Relaxation exercises:

  • Tighten your entire body as much as you can. Flex every muscle: clench your fists, bend your toes, contort your face, tense your shoulders, legs, stomach. Take a look: how does it feel to be so tense?
  • Take a moment and relaxmuscles , surrender to gravity, fill your stomach and lungs with air. Breathe calmly for a moment, observing the in-and-out.
  • Tense your entire body again, half as tight as before. Hang on for a while, take a look at your feelings again. And let go. Let the tension go with the exhaled air: let every exhale sweep the tension away from your body and mind.
  • Tighten your body again, but even less than the last time. Feel the tension. Imagine that many times a day your muscles are so tense without even feeling it.
  • After a while, breathe out, letting the air completely leave your lungs. Feel how, under the influence of gravity, your relaxed body becomes inert, heavy and immobile. Breathe deeply and calmly. Watch your body and breath work together. This awareness of the body andof breathgives you a sense of inner harmony.

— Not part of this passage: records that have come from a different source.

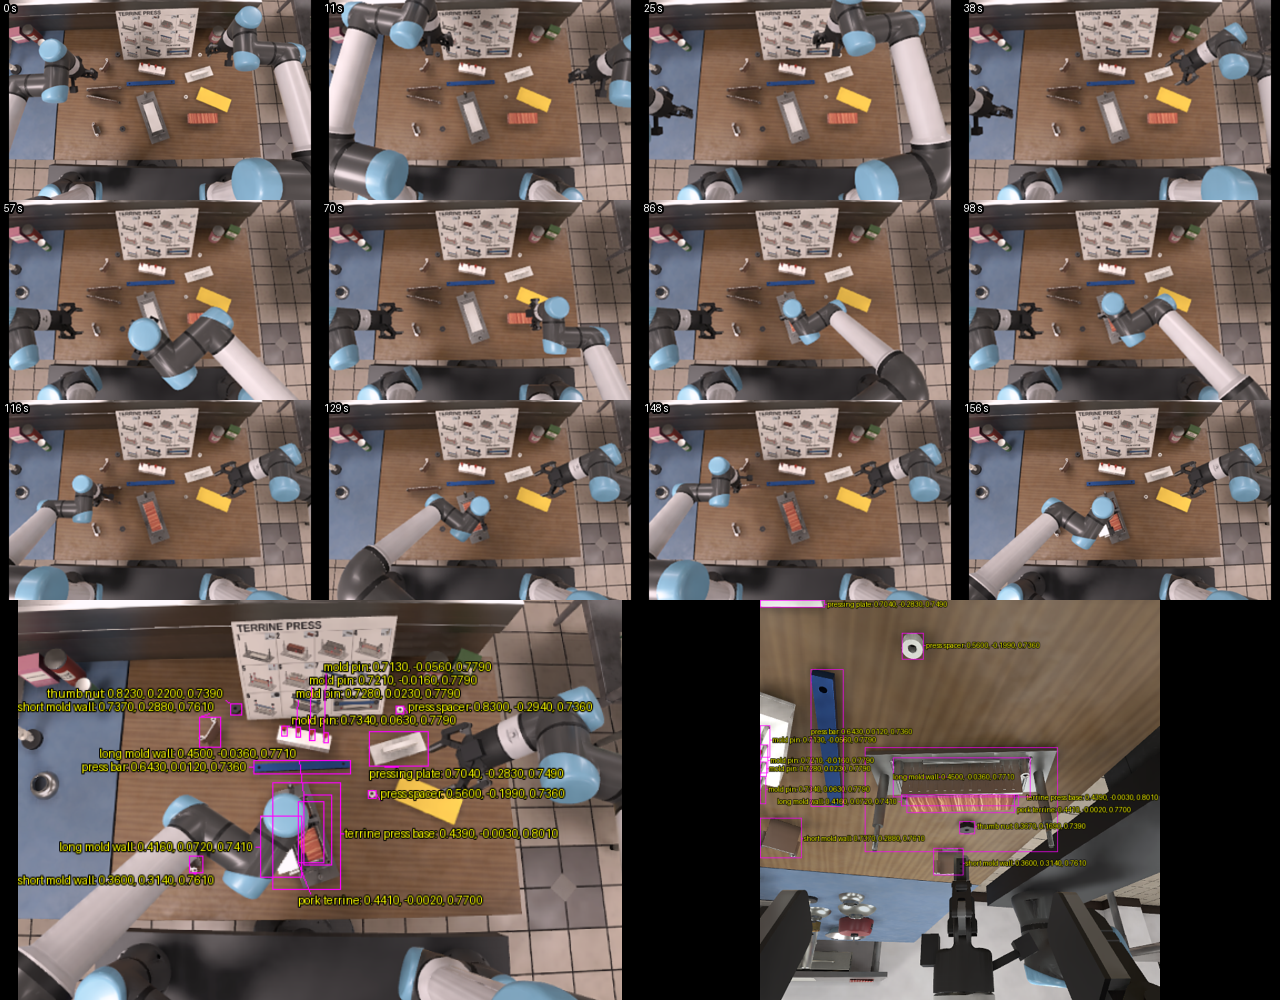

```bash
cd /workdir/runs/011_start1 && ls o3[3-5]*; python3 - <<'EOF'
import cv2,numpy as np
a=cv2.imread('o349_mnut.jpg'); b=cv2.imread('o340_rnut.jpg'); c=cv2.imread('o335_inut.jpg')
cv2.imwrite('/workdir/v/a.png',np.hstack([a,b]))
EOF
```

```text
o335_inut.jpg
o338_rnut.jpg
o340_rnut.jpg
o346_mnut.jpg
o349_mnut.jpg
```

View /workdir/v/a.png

  • Now just tense your mind. Think about the negative feelings that filled you up during the day: fear, anger, anger, self-doubt, guilt.
  • By breathing deeply, free yourself from these bad emotions. Open with the inhale and clear your mind with each exhale. Feel the soothing emptiness, then the strength and peace that fill you. Before you get up, take a few deep breaths as you watch your reactions.
This will be useful to you

You can enrich this exercise with the body scan technique. Before you begin contracting your muscles, take a moment to look at what condition you are in. When sitting or lying down, slowly and carefully examine each part of your body, accurately recording your sensations. This will help you gauge how muchyou react physically to stress.